The relevant terms of the hire-purchase agreement may now be set out. In the preamble of the agreement, it is recited that the agreement is between the appellants to be described as "the owners" the customer to be described as "the Hirer" and "the Guarantor", who guarantees due performance and observance by the customer of all the clauses and covenants of the agreement and agrees to pay on demand any monies due or which may become payable to the owners under the agreement either by way of hire expenses or damages, repairs, replacements or other supplies. By the first clause it is recited that the owners (the appellants) will let and the hirer (the customer) will take on hire the motor vehicle for a specified number of calendar months subject to determination as mentioned in the agreement.

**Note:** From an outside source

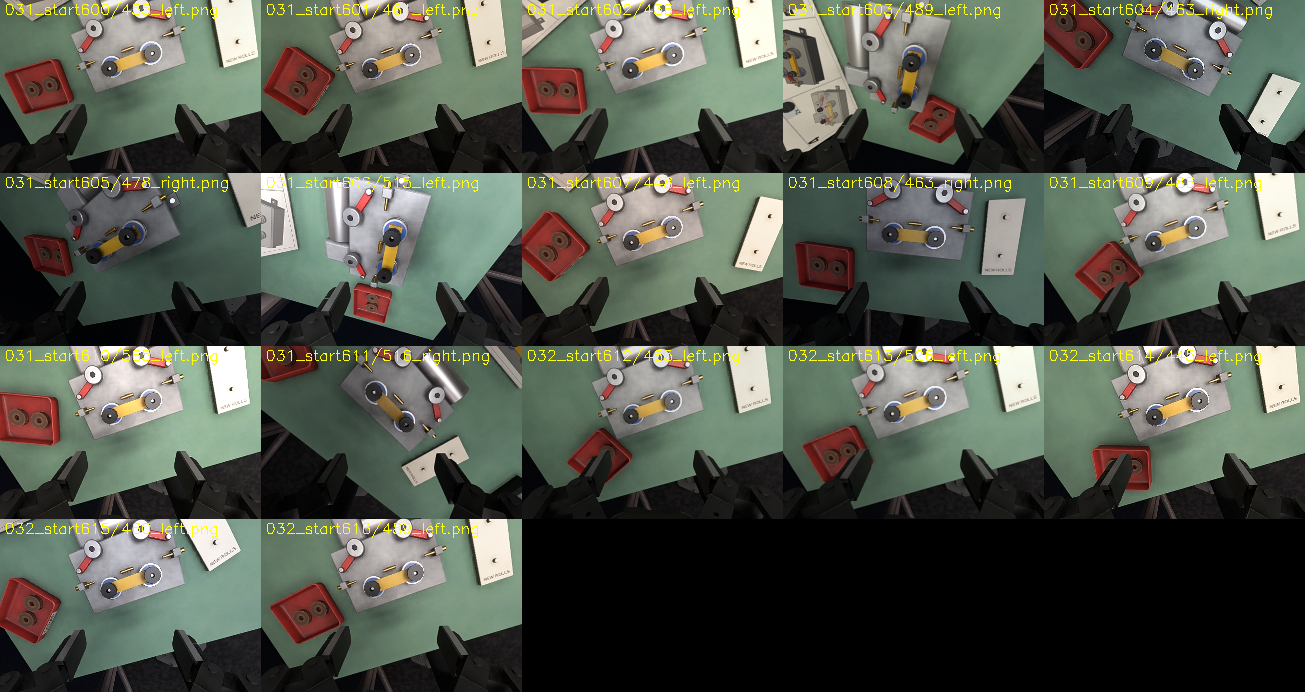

Clause 2 sets out the conditions of hiring. Thereby the customer agrees to pay rent to the appellants punctually; to take proper care of the vehicle and keep it in good condition and to keep it insured for its full value; to pay all rents, rates, taxes payable by him in respect of the premises where the vehicle shall for the time being be garaged and all licence fees, insurance premium and other duties payable in respect of the said vehicle; to keep the vehicle in his sole custody and possession; and to permit the appellants to inspect the vehicle at all reasonable times during the hiring; not to cause, permit, allow or suffer any person to acquire any lion on the vehicle; not to cause, permit or allow or suffer the vehicle to become liable to distress, execution or any other process levied or issued against the customer; and not to assign, sell, pledge, charge, under let, lend or otherwise part with the possession, custody or beneficial interest in the vehicle of the customer therein under the agreement without the consent of the owners. By cl. 3 all monies payable to the customer by any insurer for loss or damage to the motor-vehicle are assigned to the owners. Clause 4 sets out the conditions in which the agreement is to stand determined without any notice to the customer. Those conditions are
(a) failure to pay any of the hiring instalments within the stipulated time;
(b) customer becoming insolvent or compounding with his creditors;
(c) customer pledging or selling or attempting to pledge or sell or otherwise alienate or transfer the vehicle;
(d) customer suffering any act or thing whereby or in consequence of which the vehicle may be distrained, seized or taken in execution under legal process;
(e) customer breaking or failing to perform or observe any conditions.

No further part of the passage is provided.